Wajo, MC – Kalangan akademisi di Kabupaten Wajo menyarankan pemerintah untuk memperjelas larangan kepada guru berstatus PNS untuk ikut mencalonkan diri dalam pemilihan kepala desa (Pilkades) yang akan dilaksanakan dalam waktu dekat ini.

Menurutnya, larangan itu harus diklasifikasikan karena profesi guru tidak hanya melekat pada seseorang yang bertugas memberikan pelajaran dalam kelas saja.

Namun, penyebutan “guru” sering pula dikenakan kepada para pengawas / penilik yang ditugaskan dalam lingkup Dinas Pendidikan.

“Kalau guru dalam kelas, itu sudah jelas.

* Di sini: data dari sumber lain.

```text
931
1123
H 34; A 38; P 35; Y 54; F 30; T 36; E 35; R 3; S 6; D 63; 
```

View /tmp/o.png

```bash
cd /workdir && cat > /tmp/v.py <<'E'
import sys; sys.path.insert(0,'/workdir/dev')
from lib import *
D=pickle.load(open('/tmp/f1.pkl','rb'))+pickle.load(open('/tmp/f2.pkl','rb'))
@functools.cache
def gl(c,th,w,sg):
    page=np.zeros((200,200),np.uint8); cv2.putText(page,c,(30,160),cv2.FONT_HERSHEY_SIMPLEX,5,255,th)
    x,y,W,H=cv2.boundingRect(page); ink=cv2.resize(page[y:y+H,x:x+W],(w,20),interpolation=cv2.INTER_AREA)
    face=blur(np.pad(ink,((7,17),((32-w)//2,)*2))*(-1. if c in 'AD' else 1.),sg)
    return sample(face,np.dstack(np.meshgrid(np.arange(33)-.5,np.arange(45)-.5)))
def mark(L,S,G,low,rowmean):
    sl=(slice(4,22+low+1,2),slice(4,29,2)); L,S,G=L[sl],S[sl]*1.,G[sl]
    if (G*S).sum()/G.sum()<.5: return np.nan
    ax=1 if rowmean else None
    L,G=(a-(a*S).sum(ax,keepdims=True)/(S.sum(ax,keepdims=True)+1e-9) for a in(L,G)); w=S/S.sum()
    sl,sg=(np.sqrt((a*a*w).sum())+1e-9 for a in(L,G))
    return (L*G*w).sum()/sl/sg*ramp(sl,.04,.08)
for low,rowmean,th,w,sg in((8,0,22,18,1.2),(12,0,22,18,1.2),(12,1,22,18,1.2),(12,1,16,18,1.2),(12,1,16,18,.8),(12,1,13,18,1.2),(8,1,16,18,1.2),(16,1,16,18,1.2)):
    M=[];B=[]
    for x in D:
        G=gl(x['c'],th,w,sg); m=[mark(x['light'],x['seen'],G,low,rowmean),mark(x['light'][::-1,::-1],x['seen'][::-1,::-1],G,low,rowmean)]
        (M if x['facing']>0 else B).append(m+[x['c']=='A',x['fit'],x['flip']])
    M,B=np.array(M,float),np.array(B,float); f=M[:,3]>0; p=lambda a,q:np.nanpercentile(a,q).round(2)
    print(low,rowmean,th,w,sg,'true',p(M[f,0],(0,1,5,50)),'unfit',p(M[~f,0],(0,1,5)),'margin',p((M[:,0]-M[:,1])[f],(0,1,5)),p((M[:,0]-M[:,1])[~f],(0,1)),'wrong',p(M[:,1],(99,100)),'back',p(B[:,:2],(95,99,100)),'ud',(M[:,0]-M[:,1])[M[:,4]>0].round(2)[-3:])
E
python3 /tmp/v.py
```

Tapi bagaimana dengan pengawas atau penilik sekolah, apakah kalangan ini juga ikut dilarang?,” ungkap Mallarangeng salah seorang akademisi hukum di Wajo,” Selasa, 17/2.

Ditambahkan, larangan kepada guru untuk mencalonkan diri dalam Pilkades pada dasarnya dapat diterima, terlebih kabupaten Wajo memang diakui alami kekurangan guru atau tenaga pengajar.

“Namun yang harus diperhatikan adalah, apakah pengawas yang notabene berasal dari kalangan guru ikut juga dilarang?, ataukah secara keseluruhan, semua PNS yang bertugas dan ditempatkan di lingkup Dinas Pendidikan tidak diperbolehkan ikut dalam pencalonan. Pemkab harus klasifikasikan hal ini agar nanti dalam proses pendaftaran calon tidak lagi ada yang bingung,” terang Mallarangeng.

Seperti diketahui, larangan bagi guru/tenaga pendidik berstatus Pegawai Negeri Sipil (PNS) untuk ikut mencalonkan diri menjadi penegasan Bupati Wajo A Burhanuddin Unru.

Mantan Sekda Wajo ini menilai Kabupaten Wajo kekurangan tanaga guru sebanyak 1600 orang. Sehingga, jika guru berlomba-lomba maju dan mencalonkan diri dalam Pilkades, maka kuota tenaga guru yang dimiliki daerah akan semakin berkurang.